37. Генерал Ваттер. Я был членом комиссии по помилованию участников боев, последовавших за Капповским путчем; комиссия была составлена правительством из парламентариев. Официальное наименование звучало, кажется, несколько иначе. Среди прочего был рассмотрен случай одного обвиняемого в убийстве солдата рейхсвера при переправе через реку. Дело слушалось в рейнском или вестфальском суде присяжных. Обвиняемый застрелил солдата рейхсвера во время переправы через реку. Он сознался в совершении этого, но требовал прекращения процесса, поскольку он, по его словам, вообще был у восставших только агентом Ваттера и перед тем, как к ним присоединиться, имел длинный разговор в Веймаре с Ваттером, получил подробные инструкции о том, как следует себя вести, при этом ему было совершенно недвусмысленно заявлено, что он не должен останавливаться, если ему, при известных обстоятельствах, понадобится застрелить солдата, это вполне вписывается в его роль. Он и действовал, руководствуясь этими указаниями. Было решено подробнее расследовать этот пункт и выслушать самого Ваттера. Этот случай никогда более не рассматривался в комиссии по помилованию.
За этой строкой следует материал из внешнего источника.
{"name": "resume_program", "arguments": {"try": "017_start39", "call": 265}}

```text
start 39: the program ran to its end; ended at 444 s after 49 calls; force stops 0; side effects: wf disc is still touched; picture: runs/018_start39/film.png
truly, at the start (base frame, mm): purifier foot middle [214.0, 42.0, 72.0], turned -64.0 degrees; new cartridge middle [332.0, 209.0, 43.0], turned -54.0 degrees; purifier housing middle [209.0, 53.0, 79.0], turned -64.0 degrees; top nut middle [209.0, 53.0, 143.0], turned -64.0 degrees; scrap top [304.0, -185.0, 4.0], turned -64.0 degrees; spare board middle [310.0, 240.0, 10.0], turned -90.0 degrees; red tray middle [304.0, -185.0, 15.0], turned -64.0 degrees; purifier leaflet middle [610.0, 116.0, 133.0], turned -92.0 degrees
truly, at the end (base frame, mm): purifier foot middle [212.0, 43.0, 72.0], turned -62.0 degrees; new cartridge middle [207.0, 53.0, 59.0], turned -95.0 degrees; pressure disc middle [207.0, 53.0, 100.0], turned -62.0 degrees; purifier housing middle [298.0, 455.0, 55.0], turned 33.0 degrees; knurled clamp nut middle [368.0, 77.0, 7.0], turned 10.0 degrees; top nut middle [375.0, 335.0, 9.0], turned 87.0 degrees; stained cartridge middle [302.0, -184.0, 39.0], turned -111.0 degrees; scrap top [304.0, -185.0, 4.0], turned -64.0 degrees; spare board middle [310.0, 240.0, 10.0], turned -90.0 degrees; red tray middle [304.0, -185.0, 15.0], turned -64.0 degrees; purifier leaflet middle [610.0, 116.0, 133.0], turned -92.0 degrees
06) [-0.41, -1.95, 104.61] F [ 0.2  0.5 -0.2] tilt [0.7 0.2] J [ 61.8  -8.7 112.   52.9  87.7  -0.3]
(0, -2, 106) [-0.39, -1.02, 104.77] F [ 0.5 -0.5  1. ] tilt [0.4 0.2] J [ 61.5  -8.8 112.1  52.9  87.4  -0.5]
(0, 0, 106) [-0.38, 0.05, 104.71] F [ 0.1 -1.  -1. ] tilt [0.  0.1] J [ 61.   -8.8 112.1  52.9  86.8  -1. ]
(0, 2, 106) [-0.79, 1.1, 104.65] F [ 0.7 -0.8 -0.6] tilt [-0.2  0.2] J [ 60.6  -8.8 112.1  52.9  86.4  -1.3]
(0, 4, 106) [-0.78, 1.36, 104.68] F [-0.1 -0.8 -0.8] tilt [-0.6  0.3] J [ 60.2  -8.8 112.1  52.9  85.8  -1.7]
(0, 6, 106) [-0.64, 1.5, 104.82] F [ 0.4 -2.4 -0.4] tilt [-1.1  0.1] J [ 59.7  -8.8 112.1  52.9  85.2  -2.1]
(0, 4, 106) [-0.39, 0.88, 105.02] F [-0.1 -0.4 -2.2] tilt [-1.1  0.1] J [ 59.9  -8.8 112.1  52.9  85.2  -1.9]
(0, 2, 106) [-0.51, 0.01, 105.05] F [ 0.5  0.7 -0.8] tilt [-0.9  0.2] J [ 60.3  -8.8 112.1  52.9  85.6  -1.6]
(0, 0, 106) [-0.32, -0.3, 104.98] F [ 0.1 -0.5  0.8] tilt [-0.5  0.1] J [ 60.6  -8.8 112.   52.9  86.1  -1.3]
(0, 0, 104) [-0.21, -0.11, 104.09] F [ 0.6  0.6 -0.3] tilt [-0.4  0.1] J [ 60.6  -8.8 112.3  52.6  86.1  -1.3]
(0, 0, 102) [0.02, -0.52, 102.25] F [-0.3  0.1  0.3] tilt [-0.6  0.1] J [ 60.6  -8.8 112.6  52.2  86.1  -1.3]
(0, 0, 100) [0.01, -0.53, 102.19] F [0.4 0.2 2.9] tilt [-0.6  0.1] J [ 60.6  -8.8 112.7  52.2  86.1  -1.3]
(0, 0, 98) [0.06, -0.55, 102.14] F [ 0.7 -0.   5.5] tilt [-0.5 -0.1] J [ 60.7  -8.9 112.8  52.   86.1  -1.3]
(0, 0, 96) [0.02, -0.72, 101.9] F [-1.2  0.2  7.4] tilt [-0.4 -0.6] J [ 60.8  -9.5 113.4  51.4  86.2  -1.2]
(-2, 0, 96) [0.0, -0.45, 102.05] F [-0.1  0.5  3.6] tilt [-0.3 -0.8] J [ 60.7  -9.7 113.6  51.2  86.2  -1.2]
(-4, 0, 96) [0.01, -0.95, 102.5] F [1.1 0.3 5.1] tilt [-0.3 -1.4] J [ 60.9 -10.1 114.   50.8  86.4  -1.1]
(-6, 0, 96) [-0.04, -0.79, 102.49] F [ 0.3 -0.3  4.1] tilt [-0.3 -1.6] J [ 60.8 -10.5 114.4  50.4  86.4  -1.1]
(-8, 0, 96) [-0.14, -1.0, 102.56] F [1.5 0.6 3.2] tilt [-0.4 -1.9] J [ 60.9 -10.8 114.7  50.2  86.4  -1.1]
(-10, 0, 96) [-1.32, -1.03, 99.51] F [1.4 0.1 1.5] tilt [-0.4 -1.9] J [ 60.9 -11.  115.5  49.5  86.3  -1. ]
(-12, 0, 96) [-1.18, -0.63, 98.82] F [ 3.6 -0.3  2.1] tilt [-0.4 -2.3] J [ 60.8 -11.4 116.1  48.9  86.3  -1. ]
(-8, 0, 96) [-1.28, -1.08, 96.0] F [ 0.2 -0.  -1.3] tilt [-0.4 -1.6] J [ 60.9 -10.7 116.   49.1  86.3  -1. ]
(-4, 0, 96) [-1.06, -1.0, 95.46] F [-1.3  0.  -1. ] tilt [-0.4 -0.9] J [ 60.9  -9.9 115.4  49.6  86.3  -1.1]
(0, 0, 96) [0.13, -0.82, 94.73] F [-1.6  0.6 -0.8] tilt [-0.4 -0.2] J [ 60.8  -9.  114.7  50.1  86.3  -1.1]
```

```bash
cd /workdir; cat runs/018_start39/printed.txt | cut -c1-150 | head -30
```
38. Во время "кровавого 1 мая" - майского праздника в Берлине в конце 20-х годов - дело дошло до стрельбы и кровопролития или как будто даже до боев на одной из боковых улиц рядом с Мюллерштрассе или Шоссештрассе (названия улицы я не припоминаю - но как только передо мной будет план Берлина, я вспомню - это была относительно [большая] улица. Как было установлено, беспорядки начались предположительно с того, что была открыта стрельба из автомобиля, мчавшегося по улице. Мой подзащитный был обвинен в том, что участвовал в стрельбе как снайпер на крыше. Он решительно отрицал, что стрелял он сам и что вообще с крыш кто-то стрелял. Свидетели со стороны полиции поначалу свидетельствовали в пользу этого. При подробном допросе выяснилось, что они сидели в укрытии и слышали звуки выстрелов, видели дымок, поднимающийся с крыш, и попадания пуль поблизости от себя. Допрос полицейских офицеров открыл следующую окончательную картину.
Два полицейских подразделения были размещены на улице: одно - в верхней ее части, другое - в нижней. В верхней части улица делала поворот. То одно, то другое подразделение стреляло из-за укрытий по каким-то снайперам на крышах. В результате пули, срикошетившие от стен домов, долетали до другого подразделения, а те принимали их за выстрелы с крыш. Так что снайперами были сами полицейские, а о настоящих стрелках с крыш не было и речи. Естественно, был вынесен оправдательный приговор.
39. По моему твердому, на веских причинах основанному убеждению, не все было в порядке с опубликованными в свое время как факсимиле в "Vorwarts", а потом и в книге так называемых "учебных документов", материалами из отчета о процессе Ледебура. Или листок просто подкинули моему брату (поскольку там уже была подпись Шольца) - в те смутные времена это было легко осуществимо, или его умышленно подменили, или как-то иначе ввели в заблуждение. Нельзя было совсем исключить и мысль о подделке подписи. Уже исходный документ оставляет впечатление, что его пустили в ход с намерением впоследствии использовать. Легко предположить, что это была неумелая режиссура (или неудача?). Странно, что на документе, после того как он был перефотографирован, не оказалось никаких складок или следов помятостей которые вообще-то видны на фотокопиях - хотя он, конечно же, не мог храниться в открытом развернутом виде. Ни по дороге в военное министерство, ни позже во время всевозможных перемещений его не хранили в отдельной папке с документами и не носили просто в руках или в особой сумке.
Как Шольц относился к этому вопросу я, к сожалению, не знаю. Вероятнее всего, уже исходный документ был создан не без предательства (см. об этом последнее письмо моего брата).
40. Занятия [редакций] газет - и особенно "Vorwarts" - не раз происходили уже в декабре 1918 года. Это случалось [часто] вопреки воле руководства Союза Спартака и в особенности Розы Люксембург и моего брата. И тем не менее они заботились о том, чтобы здания как можно скорее были освобождены. Даже в первый день нового, 1919, года, который мы, как обычно, проводили у моего брата, когда пришло сообщение, что снова занято помещение "Vorwarts", мой брат от праздничного стола поспешил в редакцию, чтобы обеспечить освобождение помещения.